In the midst of the argument, Ross grabbed a sword from the top of his television set and allegedly attacked Clements with it. Clements claimed the sword was grabbed unprovoked as the fight escalated, but Ross claimed he grabbed it in self-defense after Clements began throwing punches.

Both men struggled for control of the sword with both men cutting their hands on the blade and Ross sustaining multiple bruises from alleged kicks and punches. Clements eventually took the sword and escaped into the bathroom, where he hid in the shower to call 911. At police request, he crawled out of the bathroom, down the hall and outside to meet police.

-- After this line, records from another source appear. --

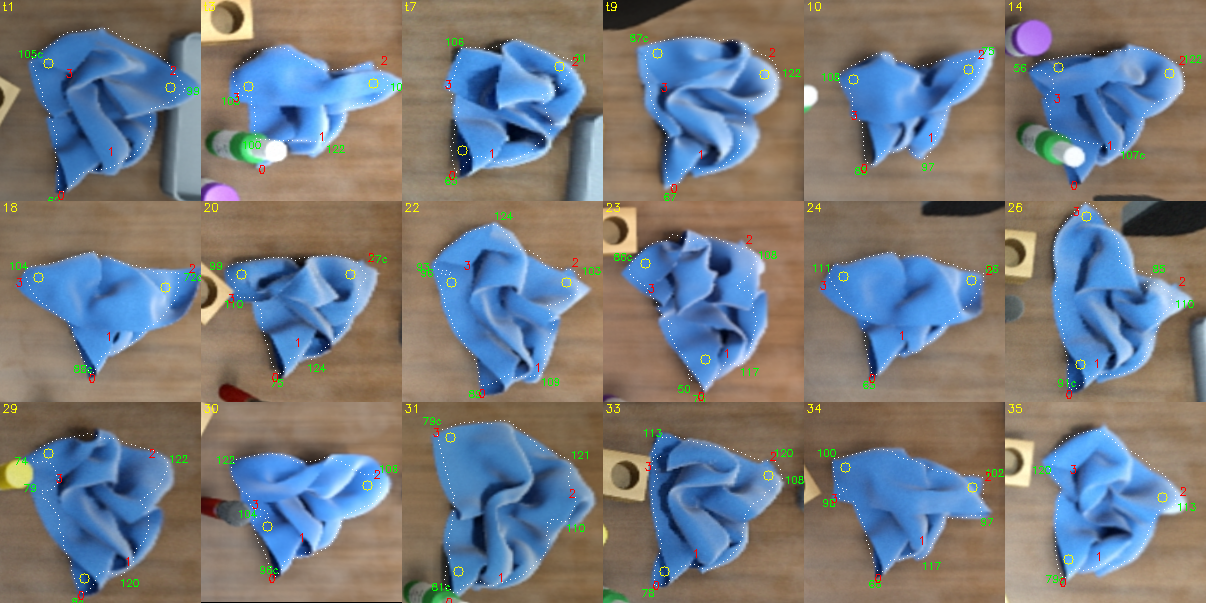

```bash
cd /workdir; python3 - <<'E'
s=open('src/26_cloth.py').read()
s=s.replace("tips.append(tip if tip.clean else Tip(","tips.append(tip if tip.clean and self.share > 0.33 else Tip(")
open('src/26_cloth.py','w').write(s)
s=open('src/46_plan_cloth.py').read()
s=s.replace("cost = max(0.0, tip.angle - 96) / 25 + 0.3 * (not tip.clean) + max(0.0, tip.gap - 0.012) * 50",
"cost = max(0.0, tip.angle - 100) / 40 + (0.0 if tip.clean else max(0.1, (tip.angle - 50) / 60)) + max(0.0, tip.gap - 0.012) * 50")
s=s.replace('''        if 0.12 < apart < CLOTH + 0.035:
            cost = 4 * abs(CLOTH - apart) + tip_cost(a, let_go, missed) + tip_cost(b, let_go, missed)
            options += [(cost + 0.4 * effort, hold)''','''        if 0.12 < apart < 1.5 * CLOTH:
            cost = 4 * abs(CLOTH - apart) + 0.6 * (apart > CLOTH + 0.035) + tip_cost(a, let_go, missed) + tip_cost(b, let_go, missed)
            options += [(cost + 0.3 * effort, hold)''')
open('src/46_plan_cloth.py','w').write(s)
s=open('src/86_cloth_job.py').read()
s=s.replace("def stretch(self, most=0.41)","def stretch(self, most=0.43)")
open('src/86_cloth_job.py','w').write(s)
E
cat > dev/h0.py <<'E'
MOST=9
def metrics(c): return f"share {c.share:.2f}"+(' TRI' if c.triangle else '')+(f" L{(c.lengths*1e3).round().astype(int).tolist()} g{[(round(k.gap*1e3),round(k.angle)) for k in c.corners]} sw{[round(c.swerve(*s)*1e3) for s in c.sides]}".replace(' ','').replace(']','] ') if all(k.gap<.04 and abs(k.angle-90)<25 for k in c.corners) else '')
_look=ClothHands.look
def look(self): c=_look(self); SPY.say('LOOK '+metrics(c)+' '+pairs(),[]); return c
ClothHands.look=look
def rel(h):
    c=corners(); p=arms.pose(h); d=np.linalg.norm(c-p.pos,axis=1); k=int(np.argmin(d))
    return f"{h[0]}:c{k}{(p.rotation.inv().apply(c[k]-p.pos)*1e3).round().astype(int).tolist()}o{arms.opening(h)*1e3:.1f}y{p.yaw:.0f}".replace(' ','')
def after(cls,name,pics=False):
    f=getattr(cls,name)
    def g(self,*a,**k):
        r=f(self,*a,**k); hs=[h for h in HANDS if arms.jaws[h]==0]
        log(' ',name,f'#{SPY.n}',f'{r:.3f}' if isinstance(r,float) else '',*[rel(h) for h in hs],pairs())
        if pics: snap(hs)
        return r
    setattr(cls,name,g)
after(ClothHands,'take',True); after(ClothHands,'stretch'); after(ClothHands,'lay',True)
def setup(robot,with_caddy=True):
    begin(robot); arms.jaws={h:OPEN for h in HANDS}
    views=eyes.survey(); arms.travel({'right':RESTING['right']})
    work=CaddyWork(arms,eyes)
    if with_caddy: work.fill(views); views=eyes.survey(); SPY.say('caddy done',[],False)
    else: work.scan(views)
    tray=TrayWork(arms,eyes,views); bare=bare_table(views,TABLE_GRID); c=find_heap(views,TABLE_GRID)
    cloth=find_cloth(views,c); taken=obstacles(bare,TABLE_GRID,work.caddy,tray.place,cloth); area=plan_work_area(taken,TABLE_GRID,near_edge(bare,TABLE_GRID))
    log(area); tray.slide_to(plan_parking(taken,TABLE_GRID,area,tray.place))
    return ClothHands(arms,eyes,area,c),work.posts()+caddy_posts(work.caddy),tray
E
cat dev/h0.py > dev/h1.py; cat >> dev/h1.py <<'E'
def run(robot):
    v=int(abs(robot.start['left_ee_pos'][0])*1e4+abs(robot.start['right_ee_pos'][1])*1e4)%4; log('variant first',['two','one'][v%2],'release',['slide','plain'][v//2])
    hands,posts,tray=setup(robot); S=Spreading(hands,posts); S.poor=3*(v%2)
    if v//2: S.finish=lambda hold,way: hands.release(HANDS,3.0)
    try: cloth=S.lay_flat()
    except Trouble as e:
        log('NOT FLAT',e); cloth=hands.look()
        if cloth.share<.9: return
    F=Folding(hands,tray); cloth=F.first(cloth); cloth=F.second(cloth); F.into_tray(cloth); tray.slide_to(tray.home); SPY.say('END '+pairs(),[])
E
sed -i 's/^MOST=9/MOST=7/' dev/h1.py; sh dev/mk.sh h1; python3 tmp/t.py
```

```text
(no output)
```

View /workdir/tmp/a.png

Additional police had arrived to block off the street and coax out Clements. Initial testimony from Ross suggested he might have a rifle with him inside the premises.

“All we saw was police, cars, and a couple of bloody people,” said Katie VanParys, the manager of nearby Bonney Lake Fitness. “I thought, at first, that it was an accident.”

Ross initially refused to come out, but he eventually relented and came outside, where he was treated for his injuries.

Both men were transported to Good Samaritan Hospital in Puyallup for their lacerations, which were “significant,” but not life-threatening, said police spokesman Daron Wolschleger. In Clements’s case, the injuries required surgery. Ross underwent a CAT scan for his pummeling injuries.

An investigation is being conducted and charges on both subjects are pending, Wolschleger said.